The update enables the vendor to continue to push generative AI technology to the masses while showing enterprises how they can use different models within their own products.

Google has incorporated images into its generative AI-powered Search Generative Experience.

The tech giant on Oct. 12 revealed that it's testing ways for users to create images within SGE by typing prompts. SGE is a set of search and interface capabilities that integrates generative AI-powered results into Google search engine query responses.

This works for those who opted into SGE through Google's Search Lab Program, an initiative of Google's parent company Alphabet to provide new features and experiments in Google Search in preview.

For example, a prompt asking for "a picture of a capybara wearing a chef's hat and cooking breakfast" generated several images of the giant South American rodent.

Users who opt into SGE also get an option to create AI-generated images directly in Google Images.

SGE will have metadata labeling and embedding watermarking so it's clear that its images are AI-generated, according to the vendor.

Google also introduced written drafts in SGE, a feature that creates drafts for those looking for written inspiration. This feature helps those with longer-running searches include ideas and inspirations during their search. For example, if someone is looking for a contractor, they can ask SGE to write a note to a specific one on the internet asking for a quote. The note can be exported into Docs or Gmail.

Google introduced SGE in May and has been updating it since.

AI-first

While Google's latest update to SGE may seem like just another part of the tech giant's advancement of generative AI technology, it's more than that, according to Gartner Research analyst Chirag Dekate.

With SGE, Google's parent company Alphabet is acting on its 2017 promise to be an "AI-first company," he said.

Google has positioned AI technology to be infused in every part of Alphabet's portfolio -- from Deep Mind to Google Cloud, Android, Search and even Google's cloud infrastructure, Dekate said.
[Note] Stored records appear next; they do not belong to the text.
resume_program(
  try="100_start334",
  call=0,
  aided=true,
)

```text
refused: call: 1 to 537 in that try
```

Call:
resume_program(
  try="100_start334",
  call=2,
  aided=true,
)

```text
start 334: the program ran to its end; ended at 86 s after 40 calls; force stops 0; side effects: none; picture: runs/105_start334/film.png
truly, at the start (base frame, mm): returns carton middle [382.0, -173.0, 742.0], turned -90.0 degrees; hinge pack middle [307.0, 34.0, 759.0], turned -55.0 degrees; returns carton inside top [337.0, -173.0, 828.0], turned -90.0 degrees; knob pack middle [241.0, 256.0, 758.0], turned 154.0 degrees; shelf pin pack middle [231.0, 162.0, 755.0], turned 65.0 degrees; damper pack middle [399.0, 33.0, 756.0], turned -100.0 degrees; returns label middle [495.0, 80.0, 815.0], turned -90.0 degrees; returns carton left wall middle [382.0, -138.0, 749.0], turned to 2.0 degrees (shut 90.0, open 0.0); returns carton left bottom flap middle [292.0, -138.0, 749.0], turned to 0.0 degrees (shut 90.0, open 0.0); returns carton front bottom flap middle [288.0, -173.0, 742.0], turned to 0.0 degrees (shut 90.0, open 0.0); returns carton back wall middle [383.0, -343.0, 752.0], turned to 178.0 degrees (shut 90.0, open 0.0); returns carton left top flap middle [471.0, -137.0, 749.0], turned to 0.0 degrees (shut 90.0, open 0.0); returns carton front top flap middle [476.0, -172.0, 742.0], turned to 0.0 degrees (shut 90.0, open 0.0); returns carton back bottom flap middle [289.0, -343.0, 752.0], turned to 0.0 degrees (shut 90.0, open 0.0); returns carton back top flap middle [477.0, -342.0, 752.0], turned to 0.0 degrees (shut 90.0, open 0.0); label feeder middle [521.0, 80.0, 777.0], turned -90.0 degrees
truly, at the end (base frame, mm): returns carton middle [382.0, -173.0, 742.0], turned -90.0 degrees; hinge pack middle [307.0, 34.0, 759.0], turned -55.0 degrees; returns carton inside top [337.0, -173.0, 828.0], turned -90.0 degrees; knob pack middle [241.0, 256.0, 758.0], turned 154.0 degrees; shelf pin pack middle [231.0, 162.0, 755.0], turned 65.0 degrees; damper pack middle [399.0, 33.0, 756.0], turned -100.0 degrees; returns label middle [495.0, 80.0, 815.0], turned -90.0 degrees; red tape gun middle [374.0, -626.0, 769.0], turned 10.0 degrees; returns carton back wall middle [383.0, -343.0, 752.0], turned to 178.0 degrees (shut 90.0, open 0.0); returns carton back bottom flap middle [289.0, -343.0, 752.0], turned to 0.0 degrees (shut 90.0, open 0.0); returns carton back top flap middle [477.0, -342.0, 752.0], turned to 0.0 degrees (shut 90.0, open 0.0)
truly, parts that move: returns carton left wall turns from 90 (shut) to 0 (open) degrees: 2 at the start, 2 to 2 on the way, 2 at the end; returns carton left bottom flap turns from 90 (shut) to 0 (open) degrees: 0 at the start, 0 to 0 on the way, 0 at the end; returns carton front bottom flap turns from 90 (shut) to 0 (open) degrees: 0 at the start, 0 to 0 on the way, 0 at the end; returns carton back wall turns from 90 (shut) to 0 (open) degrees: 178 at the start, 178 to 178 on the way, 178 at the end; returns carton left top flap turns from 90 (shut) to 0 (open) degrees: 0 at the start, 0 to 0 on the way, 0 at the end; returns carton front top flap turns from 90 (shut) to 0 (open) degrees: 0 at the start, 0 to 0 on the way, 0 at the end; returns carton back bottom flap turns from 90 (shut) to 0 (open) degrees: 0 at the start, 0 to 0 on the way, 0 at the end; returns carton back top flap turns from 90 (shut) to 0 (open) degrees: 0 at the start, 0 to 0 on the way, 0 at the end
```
With SGE, Google appears to be setting the groundwork to prepare consumers and enterprises for what's to come.

"What you're seeing with Google search experiences -- you're seeing mass democratization of gen AI," Dekate added. "Google is leveraging its Google search platform as a foundation to deliver gen AI innovation to broader masses."

This means consumers experience generative AI in Google's mainstream products, such as Android and Search.

Google is leveraging its Google search platform as a foundation to deliver gen AI innovation to broader masses.
Chirag DekateAnalyst, Gartner

For enterprises, Google shows what's possible with generative AI using SGE and the large language models it already offers in its Google Cloud portfolio.

For instance, Google Vertex AI includes more than 100 models in the model garden, helping enterprises build their own AI products and capabilities comprising language and image models.

Enterprises that store images from Getty Images, for example, may use some of Google's image models and incorporate them into their workflow to complement their portfolio of products.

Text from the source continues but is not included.